1. Un jugement dernier bizarre. Tous les habitants de la terre, toutes les nations, du passé et du présent, seront là devant le juge dans l’attente de son verdict. Pour séparer les justes des maudits, il ne met dans la balance que les gestes bien modestes accomplis à l’égard des hommes qui ont faim de pain, d’eau, d’accueil, de considération. Pas de grandes pénitences. Pas de grandes professions de foi. Ces petits gestes, de les avoir faits ou non, quelle que soit la croyance d’un chacun, séparera les bénis des maudits, conduira les uns à la vie éternelle, les autres au feu éternel qui ne se consume pas, qui ne consume pas. Les critères invoqués sont bien ténus pour décider de ces futurs éternels. Où est donc cette miséricorde paternelle dont Jésus nous a entretenus si souvent pour que nous la partagions entre nous ? Il faut en convenir : cette narration relève du style théâtral qui fait amplifier l’entrée en scène pour attirer l’attention et en sortir de façon grandiose. Il faut chercher ailleurs le sens ailleurs que dans un jugement final.
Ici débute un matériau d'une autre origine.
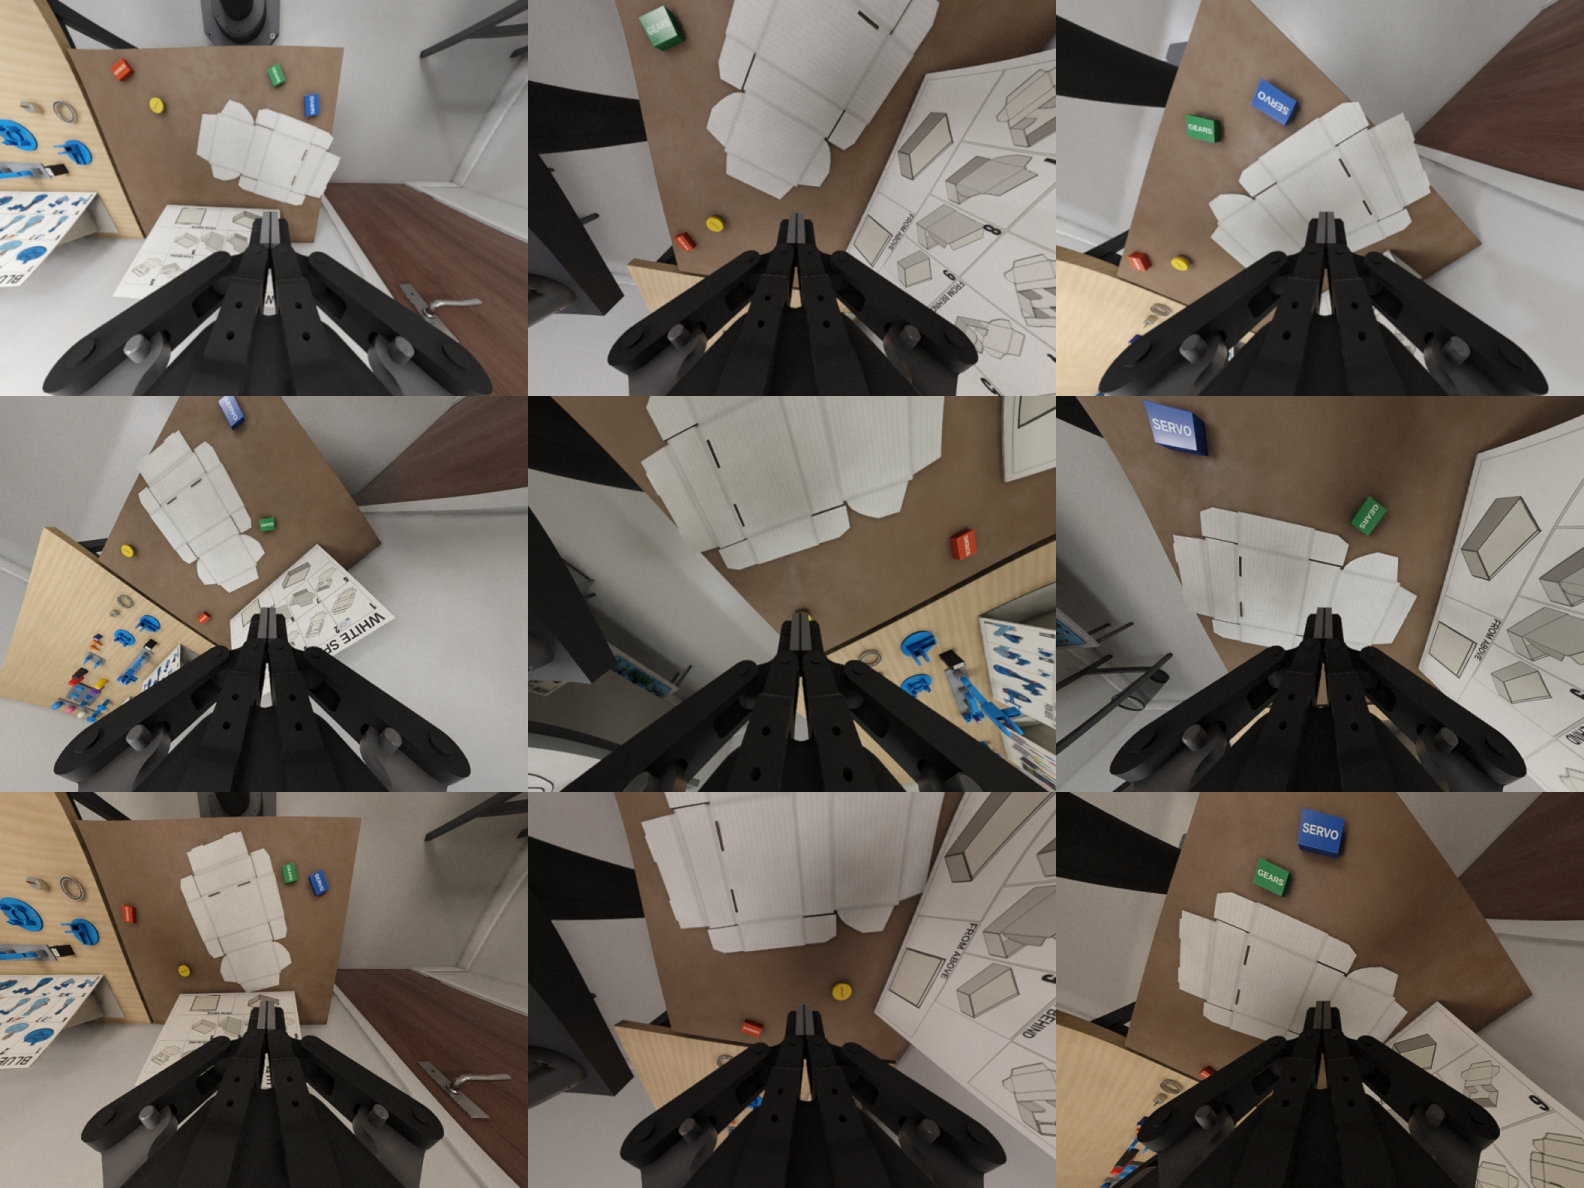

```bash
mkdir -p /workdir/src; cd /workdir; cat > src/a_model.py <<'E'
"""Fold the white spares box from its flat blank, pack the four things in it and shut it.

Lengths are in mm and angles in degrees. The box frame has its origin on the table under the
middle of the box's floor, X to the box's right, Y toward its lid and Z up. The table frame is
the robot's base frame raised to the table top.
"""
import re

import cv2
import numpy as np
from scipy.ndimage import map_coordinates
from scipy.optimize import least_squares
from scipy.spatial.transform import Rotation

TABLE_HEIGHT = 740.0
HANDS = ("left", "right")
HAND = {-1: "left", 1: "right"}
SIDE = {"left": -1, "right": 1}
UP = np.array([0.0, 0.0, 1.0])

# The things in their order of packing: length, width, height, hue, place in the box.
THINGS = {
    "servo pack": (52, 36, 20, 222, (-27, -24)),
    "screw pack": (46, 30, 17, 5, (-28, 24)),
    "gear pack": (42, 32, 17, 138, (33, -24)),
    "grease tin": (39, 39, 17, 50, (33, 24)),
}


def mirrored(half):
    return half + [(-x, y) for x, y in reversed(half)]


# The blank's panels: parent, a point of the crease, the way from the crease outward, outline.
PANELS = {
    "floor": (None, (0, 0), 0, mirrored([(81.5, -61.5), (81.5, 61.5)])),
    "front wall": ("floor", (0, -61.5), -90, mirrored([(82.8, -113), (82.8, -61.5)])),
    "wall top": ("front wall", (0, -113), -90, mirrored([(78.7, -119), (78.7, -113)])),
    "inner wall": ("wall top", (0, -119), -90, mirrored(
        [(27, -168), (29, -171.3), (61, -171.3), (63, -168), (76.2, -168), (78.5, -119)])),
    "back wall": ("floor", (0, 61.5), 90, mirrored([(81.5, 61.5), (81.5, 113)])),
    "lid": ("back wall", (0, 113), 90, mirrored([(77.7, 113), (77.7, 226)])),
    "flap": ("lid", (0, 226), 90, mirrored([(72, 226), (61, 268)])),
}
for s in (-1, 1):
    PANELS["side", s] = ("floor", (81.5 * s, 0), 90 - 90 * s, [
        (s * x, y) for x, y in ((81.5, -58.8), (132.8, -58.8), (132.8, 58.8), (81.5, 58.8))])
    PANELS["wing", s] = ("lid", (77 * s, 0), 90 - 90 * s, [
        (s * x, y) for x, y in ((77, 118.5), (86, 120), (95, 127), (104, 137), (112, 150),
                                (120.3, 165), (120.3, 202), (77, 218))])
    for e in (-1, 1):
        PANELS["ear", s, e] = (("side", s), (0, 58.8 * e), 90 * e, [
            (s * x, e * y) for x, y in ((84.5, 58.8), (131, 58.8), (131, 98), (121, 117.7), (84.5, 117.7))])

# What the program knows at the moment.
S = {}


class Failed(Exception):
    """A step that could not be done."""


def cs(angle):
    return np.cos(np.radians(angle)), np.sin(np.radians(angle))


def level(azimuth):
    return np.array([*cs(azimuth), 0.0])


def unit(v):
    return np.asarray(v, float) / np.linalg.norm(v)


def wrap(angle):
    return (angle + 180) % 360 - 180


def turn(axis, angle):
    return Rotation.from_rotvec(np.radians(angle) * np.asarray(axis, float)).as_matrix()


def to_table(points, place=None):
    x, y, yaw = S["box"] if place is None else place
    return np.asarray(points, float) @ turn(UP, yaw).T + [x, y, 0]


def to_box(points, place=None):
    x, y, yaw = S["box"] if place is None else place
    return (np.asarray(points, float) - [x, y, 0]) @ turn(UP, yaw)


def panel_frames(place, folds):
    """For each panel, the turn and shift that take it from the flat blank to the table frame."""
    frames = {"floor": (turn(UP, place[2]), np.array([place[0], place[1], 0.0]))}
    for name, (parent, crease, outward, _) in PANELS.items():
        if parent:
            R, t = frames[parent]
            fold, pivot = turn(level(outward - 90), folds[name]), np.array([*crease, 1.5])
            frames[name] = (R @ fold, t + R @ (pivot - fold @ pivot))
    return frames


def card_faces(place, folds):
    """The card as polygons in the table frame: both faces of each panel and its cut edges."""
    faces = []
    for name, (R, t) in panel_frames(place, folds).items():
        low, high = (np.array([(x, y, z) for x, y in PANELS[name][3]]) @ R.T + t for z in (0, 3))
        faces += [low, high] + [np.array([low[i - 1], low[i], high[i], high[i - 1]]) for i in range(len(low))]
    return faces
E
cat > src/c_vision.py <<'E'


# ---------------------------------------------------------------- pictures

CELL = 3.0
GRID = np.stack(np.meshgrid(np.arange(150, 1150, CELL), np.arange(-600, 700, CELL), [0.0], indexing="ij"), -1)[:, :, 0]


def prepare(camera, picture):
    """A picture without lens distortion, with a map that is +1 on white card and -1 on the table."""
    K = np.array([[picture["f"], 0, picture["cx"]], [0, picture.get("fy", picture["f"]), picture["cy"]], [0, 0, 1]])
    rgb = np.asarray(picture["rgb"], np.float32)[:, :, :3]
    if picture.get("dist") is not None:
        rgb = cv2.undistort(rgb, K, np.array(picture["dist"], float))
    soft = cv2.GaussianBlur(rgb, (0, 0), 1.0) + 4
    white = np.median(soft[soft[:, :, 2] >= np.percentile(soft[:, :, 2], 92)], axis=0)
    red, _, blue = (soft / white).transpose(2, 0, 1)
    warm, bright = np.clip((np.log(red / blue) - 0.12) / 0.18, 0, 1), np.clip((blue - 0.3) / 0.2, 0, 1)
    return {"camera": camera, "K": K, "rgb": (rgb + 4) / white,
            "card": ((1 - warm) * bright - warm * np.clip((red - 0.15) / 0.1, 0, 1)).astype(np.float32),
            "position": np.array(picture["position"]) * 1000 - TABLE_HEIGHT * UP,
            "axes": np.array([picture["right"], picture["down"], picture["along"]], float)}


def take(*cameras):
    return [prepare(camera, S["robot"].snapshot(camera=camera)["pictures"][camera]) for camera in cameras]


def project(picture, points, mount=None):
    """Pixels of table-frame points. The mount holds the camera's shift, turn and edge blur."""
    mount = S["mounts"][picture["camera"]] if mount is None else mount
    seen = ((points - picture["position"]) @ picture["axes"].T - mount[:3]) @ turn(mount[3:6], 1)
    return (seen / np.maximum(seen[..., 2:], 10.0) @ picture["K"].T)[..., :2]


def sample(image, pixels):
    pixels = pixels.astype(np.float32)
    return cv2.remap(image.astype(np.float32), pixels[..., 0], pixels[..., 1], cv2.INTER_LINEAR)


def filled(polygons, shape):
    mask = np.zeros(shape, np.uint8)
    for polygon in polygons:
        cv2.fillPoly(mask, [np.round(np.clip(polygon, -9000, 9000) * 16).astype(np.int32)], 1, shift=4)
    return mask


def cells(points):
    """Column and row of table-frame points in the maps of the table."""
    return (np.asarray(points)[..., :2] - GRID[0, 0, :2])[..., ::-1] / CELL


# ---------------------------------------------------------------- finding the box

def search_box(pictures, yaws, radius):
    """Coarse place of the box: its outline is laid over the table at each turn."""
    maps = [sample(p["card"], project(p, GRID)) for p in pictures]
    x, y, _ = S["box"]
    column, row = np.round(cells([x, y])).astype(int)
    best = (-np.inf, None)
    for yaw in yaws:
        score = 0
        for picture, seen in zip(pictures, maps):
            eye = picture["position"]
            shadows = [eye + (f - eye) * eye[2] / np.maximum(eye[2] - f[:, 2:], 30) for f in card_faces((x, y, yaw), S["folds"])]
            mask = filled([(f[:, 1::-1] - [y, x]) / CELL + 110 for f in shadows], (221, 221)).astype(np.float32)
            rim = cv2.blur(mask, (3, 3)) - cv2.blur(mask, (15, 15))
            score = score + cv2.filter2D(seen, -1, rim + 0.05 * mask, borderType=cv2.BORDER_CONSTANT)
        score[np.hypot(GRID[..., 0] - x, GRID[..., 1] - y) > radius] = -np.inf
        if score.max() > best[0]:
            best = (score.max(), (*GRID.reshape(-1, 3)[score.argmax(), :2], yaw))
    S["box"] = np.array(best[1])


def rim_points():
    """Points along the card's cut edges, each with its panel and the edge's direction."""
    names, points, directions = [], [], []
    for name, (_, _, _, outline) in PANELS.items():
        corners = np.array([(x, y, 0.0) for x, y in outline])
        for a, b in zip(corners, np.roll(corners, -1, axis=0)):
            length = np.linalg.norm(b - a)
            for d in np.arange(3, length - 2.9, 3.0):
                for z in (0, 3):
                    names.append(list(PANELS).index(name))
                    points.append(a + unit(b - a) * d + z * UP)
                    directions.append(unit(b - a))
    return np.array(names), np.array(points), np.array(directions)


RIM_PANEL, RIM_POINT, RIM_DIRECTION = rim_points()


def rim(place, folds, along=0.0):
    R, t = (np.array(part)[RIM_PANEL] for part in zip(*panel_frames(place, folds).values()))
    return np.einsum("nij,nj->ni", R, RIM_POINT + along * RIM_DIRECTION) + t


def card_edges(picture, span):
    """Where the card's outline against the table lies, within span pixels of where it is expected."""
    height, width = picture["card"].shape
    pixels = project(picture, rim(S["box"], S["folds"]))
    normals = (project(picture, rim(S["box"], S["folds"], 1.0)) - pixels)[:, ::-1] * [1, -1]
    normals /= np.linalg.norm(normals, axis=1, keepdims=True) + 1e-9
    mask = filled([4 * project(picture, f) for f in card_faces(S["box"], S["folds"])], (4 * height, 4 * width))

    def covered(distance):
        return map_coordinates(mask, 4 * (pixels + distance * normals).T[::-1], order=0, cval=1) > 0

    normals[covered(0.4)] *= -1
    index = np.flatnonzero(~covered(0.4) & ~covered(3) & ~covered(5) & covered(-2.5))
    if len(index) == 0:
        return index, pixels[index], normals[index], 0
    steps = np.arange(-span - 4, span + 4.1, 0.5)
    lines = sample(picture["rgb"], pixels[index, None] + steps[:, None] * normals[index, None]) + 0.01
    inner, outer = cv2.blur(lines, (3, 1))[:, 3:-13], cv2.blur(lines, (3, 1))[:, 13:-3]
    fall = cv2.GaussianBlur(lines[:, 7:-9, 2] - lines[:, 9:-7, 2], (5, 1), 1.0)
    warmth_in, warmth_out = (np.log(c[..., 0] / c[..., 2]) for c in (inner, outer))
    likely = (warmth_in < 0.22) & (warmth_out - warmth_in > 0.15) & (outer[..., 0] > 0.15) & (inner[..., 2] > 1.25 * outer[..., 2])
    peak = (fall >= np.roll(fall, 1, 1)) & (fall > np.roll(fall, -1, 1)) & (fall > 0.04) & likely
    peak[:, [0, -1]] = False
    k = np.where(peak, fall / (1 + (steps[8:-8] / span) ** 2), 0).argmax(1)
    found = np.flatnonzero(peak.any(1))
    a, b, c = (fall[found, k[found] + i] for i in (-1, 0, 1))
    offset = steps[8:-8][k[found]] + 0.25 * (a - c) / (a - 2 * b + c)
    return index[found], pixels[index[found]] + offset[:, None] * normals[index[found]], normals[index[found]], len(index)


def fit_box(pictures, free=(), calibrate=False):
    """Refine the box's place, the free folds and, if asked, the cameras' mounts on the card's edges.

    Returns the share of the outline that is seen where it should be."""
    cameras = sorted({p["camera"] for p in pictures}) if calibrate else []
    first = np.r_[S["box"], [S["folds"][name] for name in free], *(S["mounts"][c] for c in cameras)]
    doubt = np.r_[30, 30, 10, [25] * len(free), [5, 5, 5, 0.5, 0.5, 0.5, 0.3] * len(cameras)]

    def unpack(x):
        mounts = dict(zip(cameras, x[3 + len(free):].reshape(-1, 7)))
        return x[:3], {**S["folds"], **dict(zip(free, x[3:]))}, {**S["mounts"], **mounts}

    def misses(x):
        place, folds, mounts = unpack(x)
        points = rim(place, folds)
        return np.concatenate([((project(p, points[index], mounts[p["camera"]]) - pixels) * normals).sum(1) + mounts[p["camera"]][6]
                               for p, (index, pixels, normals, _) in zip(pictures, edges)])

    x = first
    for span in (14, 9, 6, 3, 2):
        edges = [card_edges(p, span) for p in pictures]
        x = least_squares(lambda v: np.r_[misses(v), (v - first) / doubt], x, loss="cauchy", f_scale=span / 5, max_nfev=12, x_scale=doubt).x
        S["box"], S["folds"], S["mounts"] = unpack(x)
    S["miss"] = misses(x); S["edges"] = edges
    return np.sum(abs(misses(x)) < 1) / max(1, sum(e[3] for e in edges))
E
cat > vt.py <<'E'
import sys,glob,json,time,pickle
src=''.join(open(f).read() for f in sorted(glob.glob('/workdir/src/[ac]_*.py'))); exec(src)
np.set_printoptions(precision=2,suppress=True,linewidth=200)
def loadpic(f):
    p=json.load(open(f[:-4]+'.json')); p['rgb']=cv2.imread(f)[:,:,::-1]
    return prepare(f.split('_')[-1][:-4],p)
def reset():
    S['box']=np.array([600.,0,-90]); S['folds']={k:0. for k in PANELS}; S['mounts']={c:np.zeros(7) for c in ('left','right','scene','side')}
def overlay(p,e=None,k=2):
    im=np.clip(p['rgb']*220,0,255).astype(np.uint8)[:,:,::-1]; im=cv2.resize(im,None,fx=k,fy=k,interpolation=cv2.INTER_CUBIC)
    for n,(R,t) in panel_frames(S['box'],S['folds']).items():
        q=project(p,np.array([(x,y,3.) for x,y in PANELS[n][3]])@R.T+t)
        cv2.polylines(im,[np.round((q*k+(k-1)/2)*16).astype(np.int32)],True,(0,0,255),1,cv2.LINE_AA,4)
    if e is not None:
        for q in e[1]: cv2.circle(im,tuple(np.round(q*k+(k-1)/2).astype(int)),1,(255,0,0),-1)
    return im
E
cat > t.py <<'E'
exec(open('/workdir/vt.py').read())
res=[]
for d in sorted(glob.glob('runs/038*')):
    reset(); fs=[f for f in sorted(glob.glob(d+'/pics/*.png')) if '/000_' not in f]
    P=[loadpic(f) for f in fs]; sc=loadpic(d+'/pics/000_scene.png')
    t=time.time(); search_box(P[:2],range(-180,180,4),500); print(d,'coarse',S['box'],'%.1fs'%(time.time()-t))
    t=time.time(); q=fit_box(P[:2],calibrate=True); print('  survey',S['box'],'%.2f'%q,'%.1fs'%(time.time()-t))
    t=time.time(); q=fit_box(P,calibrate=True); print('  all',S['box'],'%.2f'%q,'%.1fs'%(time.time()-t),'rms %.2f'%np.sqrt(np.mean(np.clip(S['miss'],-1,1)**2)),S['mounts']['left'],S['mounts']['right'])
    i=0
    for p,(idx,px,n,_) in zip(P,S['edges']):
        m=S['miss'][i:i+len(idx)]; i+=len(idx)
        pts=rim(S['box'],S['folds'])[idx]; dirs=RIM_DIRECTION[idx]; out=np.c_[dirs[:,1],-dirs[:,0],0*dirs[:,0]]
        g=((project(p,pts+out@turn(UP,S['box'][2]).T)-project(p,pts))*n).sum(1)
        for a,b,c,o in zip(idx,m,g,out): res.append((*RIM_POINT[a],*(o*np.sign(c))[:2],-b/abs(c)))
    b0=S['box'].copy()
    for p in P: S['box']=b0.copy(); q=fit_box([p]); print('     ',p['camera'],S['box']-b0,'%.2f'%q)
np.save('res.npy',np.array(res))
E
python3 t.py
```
2. Ce sens est donné par deux fois à l’intérieur de cette comparaison antithétique : ce que vous avez fait ou que vous n’avez pas fait, c’est à moi que vous l’avez ou ne l’avez pas fait. Jésus n’a cessé de montrer sa proximité avec ceux qui étaient considérés ou presque comme des « sous-hommes ». Qu’ils étaient lui et que lui était eux. Y-a-t’il incarnation plus forte de sa part que celle de se fondre en ceux qui souffrent par manque d’humanité de leurs semblables. Et si le « Je suis avec vous tous les jours jusqu’à la fin des temps » ne disait rien d’autre que cette présence visible, audible et palpable en tout homme souffrant. S’il est un homme qui perçut cela au plus haut degré, ce fut bien saint Camille de Lellis qui se mit à soigner les pauvres abandonnés dans les hôpitaux de Rome comme s’il soignait le Christ. A ceux qu’il avait regroupé autour de lui sous le nom de Serviteurs des Malades, dénommés par la suite Camilliens, qui se disaient découragés par la rudesse de la tâche, il répond : « Rappelez-vous que les malades sont la pupille et le cœur de Dieu et que ce qui est fait à ces pauvres est fait à Dieu. » Saint Vincent de Paul, cofondateur des Sœurs de la Charité, l’aumônier des galériens, ne leur disait rien d’autre : « Une sœur ira dix fois par jour voir les malades, et dix fois par jour, elle y trouvera Dieu… Allez voir de pauvres forçats à la chaîne, vous y trouverez Dieu. »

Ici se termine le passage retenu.